La exposición de Lucia estaba verdaderamente bien organizada hasta los más mínimos detalles, en un espacio abierto con paredes muy altas e inmaculadamente blancas. Nada que impida ir de una a otra foto, todas expuestas a la misma altura y con el mismo tamaño a lo largo de las tres paredes. Una sola mesa recibía a los visitantes con algo para beber y algún tentempié para tomar durante la visita. Todas las fotos estaban trabajadas en blanco y negro con algunos detalles en color y el hilo conductor era la presencia de corrientes de agua: recodos de ríos, fuentes de las que beben niños, detalles de diversas fuentes, un lago al atardecer… el agua en todas sus dimensiones, terminando con una bellísima foto de un lavadero donde todavía las mujeres del pueblo van a lavar la ropa, mostrando todo el sabor de algo antiguo que se prolonga en el presente.
Incluso han hablado de su exposición en uno de los principales periódicos de París, dedicándole una buena reseña que ha llevado a muchos visitantes más después de su publicación. Por lo que parece, el nuevo hombre de Lucia es un pez gordo que le ha permitido prosperar de la manera apropiada y que se merece. Estoy muy contento por ella, mucho… un poco menos por mí, que deberé volver a refugiarme en el envío de correos electrónicos y mensajes a distancia con una amiga que para mí es como una auténtica hermana, la que nunca he tenido.

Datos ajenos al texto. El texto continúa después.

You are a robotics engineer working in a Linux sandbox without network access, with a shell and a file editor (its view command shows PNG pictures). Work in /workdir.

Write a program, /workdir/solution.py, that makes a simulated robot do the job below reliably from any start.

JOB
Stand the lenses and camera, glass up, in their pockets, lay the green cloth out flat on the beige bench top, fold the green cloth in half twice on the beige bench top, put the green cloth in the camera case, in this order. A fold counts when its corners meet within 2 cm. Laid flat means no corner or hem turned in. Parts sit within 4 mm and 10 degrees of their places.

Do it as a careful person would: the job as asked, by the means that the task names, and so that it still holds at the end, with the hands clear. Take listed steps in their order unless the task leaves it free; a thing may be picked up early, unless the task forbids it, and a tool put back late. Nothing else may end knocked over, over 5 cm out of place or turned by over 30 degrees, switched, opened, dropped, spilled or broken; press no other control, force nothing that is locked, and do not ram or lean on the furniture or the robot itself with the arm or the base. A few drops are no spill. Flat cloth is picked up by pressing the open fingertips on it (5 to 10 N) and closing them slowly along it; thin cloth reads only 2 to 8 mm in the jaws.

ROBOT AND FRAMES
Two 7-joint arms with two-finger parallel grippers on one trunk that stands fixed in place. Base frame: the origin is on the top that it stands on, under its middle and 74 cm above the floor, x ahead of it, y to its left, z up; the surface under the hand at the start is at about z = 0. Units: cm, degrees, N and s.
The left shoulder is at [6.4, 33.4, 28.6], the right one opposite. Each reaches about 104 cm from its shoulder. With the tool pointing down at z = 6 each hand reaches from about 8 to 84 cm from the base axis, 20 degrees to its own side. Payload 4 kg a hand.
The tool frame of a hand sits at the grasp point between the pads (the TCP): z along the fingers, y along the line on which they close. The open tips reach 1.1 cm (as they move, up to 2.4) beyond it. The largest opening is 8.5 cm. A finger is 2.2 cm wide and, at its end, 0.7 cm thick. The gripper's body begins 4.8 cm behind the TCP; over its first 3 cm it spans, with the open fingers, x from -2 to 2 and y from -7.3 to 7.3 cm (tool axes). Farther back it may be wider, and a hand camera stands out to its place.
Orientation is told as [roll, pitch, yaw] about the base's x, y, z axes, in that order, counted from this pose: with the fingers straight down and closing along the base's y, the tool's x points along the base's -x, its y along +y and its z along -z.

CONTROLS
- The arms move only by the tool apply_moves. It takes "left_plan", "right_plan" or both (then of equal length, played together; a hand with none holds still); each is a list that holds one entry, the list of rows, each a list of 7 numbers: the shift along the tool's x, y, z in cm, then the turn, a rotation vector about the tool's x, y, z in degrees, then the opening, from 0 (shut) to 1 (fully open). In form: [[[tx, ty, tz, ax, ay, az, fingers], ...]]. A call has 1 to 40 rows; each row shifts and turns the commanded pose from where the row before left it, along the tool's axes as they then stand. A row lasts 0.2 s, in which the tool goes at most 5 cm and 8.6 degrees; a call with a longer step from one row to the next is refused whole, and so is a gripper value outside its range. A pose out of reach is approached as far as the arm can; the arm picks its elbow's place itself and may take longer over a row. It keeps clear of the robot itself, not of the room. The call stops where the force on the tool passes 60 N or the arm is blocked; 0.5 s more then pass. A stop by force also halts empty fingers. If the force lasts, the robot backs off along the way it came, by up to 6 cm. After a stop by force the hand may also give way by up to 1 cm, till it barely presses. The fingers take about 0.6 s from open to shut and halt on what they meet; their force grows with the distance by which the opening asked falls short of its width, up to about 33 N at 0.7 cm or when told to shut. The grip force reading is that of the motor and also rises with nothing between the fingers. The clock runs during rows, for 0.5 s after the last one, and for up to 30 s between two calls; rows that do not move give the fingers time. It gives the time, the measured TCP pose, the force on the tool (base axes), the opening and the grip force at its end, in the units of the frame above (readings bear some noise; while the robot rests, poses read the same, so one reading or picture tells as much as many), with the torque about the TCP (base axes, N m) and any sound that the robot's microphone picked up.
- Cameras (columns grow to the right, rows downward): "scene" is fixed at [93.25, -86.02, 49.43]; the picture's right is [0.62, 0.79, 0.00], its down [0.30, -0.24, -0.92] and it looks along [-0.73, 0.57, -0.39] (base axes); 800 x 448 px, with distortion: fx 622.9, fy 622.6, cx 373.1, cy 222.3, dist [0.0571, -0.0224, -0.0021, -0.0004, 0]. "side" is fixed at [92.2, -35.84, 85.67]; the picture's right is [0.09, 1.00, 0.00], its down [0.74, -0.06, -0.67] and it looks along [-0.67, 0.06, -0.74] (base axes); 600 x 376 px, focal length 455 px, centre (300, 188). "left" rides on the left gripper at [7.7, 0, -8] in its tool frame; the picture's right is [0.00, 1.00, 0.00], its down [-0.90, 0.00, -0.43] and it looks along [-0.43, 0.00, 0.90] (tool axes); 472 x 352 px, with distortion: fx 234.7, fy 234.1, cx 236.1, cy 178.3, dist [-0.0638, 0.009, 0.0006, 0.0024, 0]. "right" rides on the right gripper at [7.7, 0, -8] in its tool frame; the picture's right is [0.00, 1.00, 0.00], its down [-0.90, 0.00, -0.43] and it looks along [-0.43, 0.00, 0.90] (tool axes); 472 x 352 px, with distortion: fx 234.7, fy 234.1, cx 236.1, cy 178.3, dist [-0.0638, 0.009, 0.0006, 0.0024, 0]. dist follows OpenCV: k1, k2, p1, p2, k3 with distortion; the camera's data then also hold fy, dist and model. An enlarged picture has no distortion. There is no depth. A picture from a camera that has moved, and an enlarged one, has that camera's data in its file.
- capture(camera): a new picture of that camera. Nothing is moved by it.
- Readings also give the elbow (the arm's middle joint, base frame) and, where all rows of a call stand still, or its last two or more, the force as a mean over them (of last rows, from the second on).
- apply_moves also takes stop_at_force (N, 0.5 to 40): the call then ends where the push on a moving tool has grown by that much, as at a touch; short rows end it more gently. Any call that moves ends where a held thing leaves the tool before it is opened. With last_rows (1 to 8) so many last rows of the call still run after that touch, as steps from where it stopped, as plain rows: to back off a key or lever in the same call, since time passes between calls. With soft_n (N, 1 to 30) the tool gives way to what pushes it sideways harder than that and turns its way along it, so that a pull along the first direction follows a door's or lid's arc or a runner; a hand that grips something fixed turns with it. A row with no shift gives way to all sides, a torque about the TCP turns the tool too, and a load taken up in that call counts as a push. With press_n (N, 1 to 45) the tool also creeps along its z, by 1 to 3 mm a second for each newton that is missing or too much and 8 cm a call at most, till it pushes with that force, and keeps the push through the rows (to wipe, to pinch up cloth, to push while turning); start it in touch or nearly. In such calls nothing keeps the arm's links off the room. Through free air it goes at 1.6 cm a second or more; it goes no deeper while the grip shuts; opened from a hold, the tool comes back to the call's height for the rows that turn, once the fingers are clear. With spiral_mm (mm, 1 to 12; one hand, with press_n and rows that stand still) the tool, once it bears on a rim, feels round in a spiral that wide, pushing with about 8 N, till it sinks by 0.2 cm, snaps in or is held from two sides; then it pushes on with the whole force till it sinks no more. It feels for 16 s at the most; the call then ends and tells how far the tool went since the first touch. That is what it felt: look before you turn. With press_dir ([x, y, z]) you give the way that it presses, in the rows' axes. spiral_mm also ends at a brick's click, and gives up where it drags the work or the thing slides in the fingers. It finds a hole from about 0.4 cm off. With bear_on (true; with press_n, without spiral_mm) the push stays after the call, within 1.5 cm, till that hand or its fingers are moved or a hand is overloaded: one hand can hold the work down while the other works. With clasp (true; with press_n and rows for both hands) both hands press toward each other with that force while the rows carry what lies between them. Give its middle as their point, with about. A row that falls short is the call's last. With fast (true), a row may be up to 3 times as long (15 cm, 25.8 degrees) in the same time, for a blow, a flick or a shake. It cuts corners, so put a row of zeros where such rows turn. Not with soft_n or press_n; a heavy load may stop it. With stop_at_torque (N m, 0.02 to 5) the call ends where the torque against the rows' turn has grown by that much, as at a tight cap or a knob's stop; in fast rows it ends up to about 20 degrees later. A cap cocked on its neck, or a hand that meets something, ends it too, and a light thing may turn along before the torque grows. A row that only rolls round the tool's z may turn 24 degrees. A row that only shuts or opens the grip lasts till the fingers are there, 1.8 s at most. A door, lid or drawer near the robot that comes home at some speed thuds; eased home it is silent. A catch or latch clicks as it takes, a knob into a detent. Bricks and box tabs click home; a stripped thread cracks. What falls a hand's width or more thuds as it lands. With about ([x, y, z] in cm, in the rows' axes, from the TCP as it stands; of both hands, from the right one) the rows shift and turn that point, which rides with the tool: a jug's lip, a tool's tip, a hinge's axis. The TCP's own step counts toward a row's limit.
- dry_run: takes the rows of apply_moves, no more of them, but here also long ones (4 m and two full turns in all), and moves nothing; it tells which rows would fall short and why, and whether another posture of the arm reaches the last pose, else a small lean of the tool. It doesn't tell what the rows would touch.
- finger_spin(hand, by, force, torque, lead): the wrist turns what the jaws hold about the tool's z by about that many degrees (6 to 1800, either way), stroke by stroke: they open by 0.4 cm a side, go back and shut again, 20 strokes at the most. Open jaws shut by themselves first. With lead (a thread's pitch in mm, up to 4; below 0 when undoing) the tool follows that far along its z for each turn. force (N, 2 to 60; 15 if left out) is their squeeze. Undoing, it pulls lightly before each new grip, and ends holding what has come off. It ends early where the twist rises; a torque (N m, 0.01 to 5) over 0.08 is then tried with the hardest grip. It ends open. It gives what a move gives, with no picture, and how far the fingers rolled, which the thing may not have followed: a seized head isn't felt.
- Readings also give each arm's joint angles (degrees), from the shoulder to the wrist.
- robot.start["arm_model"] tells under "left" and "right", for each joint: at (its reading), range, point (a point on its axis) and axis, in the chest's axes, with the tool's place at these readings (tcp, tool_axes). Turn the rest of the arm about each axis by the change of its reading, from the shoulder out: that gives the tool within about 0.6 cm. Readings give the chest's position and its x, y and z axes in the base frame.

Su casa está un poco alejada del restaurante, así que, al acabar la cena, la acompaño hasta su viejo portal. Ahora tendrá que vender la casa y así se está cerrando otra parte de mi pasado para hacer espacio a las novedades futuras. Siempre me produce un efecto extraño saber que alguien cambia de casa, igual que cuando veo tiendas que cierran, sobre todo los que forman parte de la historia de mi infancia. Criado siempre en el mismo barrio, ya casi conozco todas, o al menos todas aquellos que todavía no han desaparecido. El periodo infeliz un poco para todos ha llevado a decisiones radicales, tanto de los comerciantes más viejos, ya cansado de luchar con todos los cambios y la crisis laboral, como de las familias que buscan casas con mejores precios y se alejan del centro. Después de años siempre con las mismas personas alrededor, he visto estos cambios como un abandono. Empezando por mi madre, que decidió vender su casa en el centro para quedarse definitivamente en el pueblo, donde ha renacido al recuperar la posesión de sí misma y de lo que siempre ha querido hacer. Mientras vivió mi padre, trabajó en una oficina pública aquí en Roma, huyendo de la ciudad a cada pequeña ocasión hacia su amado pueblecito, donde se liberaba de todo el cansancio acumulado durante la semana. A mi madre nunca le ha gustado mucho la vida en la ciudad, se sentía un poco perdida aunque siempre se ocupó de todo como la perfecta ama de casa de un buen barrio. Una señora estupenda, siempre bien vestida y con un collar de perlas invariablemente en el cuello. Las mismas perlas que hoy sigue sin abandonar, aunque prefiera ropas más cómodas sin preocuparse por marcas o tejidos finos.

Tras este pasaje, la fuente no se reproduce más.